The money goes to the Edinburgh Children’s Hospital Charity, and you have to say it is Awesome. Brilliant. Cracking. Derring-do! I’ll stop there.
And both might look admiringly at Captain Tom Moore, the nation’s (and Diary’s) favourite coronavirus campaigner, who after raising £33m for NHS charities by walking around his garden many, many times is now being commemorated in art. A portrait of 100-year-old Cap. Tom – now Sir Tom to his friends – will be unveiled tomorrow in time for VJ Day.
Tom “finally sits still”, according to the Times, but it’s surely only a matter of days before he is shinning up mountains to buy new uniforms for nurses and putting us all to shame.
They seek it here
And finally, in the more mundane world of Westminster, a mystery is unfolding.
Some stapled-together pieces of paper, a mysteriously-titled “charity review”, was entrusted to one Danny Kruger MP. (Some charity leaders go quite weak at the knees at the mere mention of his name, but that is for another day).

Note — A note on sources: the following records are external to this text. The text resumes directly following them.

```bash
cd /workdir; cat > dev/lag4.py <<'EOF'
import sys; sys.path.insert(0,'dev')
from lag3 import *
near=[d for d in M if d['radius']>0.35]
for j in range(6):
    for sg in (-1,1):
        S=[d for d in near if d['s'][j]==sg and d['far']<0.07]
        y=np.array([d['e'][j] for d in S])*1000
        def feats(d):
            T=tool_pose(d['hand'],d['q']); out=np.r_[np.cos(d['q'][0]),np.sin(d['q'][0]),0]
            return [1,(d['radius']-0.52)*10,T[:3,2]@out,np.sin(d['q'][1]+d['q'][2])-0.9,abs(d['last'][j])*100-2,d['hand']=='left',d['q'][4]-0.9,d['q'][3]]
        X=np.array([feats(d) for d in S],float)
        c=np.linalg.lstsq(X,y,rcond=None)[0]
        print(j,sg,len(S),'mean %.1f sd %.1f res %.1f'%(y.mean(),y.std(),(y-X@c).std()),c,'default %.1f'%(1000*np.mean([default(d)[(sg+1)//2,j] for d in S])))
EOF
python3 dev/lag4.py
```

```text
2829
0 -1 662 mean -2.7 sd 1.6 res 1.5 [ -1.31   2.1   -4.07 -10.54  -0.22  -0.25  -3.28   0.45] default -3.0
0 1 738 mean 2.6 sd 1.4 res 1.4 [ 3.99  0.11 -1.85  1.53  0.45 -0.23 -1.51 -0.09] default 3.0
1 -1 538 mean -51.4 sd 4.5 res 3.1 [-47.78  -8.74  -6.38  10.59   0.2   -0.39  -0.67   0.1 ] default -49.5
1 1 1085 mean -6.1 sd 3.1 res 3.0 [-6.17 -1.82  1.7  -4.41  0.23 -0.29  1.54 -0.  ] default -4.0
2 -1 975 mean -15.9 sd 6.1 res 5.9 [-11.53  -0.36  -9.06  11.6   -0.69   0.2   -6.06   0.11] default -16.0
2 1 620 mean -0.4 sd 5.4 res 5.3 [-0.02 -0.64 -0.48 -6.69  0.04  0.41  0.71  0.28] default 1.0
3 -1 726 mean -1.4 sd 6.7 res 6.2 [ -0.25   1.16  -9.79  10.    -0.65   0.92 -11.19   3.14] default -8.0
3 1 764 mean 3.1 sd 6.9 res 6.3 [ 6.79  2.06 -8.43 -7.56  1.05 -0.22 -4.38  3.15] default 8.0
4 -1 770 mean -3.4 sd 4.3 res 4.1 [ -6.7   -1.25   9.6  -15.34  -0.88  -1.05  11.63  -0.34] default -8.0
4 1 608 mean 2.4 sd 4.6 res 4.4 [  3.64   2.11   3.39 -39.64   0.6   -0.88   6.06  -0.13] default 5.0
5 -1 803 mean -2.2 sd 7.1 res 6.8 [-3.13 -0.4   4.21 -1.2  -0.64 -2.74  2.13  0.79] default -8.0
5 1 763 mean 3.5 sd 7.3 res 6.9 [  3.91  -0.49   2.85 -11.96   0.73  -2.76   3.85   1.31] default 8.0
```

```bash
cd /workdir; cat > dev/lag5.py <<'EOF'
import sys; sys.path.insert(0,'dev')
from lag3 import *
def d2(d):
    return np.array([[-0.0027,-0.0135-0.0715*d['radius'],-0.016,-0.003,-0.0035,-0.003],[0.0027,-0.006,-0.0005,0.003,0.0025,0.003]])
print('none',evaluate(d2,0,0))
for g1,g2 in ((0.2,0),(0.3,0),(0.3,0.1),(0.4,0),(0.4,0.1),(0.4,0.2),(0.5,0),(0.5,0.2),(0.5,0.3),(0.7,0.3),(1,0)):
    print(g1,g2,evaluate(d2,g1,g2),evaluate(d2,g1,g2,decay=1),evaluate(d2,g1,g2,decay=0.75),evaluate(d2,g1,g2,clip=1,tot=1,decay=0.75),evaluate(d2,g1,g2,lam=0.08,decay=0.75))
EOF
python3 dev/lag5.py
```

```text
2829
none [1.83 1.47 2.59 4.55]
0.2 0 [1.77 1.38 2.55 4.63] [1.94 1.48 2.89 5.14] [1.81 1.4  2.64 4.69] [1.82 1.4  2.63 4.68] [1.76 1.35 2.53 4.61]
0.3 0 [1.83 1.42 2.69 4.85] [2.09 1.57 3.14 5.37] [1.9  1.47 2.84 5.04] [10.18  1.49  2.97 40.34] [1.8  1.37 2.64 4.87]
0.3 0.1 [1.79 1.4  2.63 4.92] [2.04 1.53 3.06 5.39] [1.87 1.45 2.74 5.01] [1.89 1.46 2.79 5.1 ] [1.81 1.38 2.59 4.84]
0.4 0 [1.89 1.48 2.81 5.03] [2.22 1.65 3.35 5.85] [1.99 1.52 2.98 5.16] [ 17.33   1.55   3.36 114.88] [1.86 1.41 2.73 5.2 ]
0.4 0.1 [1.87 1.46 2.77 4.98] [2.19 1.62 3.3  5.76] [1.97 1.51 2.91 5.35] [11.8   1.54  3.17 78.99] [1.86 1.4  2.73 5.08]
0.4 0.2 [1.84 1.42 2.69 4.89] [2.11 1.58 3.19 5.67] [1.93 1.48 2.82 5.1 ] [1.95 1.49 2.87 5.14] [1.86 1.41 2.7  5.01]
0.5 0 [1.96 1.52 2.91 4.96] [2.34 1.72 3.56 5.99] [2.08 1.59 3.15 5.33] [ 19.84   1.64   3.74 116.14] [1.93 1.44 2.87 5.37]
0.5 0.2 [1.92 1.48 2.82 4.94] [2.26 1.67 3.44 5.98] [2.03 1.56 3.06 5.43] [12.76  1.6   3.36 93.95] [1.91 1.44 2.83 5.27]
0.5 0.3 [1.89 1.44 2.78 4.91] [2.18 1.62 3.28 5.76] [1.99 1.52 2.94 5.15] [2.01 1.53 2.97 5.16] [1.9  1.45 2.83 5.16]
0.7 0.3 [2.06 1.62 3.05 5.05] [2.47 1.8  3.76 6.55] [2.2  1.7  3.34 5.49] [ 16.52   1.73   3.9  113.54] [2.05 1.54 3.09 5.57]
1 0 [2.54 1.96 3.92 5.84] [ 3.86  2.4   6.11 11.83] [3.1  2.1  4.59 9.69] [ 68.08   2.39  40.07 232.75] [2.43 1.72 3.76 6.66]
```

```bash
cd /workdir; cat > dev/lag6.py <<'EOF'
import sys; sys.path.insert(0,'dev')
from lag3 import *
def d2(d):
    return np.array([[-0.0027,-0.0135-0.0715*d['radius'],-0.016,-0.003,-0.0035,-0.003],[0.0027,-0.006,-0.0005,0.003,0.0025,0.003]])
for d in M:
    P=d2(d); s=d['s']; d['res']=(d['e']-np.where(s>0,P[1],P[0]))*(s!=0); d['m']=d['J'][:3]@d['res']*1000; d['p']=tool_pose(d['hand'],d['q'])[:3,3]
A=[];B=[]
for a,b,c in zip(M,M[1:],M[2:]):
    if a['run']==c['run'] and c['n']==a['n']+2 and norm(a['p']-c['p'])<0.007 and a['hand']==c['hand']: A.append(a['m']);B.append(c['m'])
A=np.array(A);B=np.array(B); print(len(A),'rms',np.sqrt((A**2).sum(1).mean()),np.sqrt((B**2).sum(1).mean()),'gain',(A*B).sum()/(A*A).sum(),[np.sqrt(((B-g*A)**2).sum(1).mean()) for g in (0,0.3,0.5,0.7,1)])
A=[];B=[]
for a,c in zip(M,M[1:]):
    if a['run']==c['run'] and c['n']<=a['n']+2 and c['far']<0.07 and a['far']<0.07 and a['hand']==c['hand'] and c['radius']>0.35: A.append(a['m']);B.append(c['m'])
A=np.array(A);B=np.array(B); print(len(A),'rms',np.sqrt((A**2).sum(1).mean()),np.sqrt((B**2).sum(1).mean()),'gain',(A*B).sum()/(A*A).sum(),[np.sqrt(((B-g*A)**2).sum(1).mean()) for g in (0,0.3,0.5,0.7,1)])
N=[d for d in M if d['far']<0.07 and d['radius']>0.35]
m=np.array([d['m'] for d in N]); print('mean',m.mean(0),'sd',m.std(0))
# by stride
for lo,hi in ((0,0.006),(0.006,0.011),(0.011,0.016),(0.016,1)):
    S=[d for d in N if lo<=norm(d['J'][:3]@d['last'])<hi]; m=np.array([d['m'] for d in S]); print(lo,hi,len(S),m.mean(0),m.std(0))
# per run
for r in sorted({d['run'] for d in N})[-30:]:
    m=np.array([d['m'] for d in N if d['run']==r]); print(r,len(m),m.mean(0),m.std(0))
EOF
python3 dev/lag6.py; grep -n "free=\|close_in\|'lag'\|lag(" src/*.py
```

Diary is glad that Danny K kept his eye on his review, given the weeks of work that civil society types put in to help him write it.
But word reaches us that these precious pages have gone missing. Diary understands that some weeks ago they were passed on to Very Important People behind a big black door, who promptly forgot about them, or ignored them, or – sorry – “are considering its findings and will respond in due course”.
Just a polite request from Diary to the big black door. People who need charities are scrambling to get the help they rely on. Five thousand charity staff have lost their jobs (so far). Some charities are closing their doors, with more to follow suit. Maybe now really is the time to work “at pace”?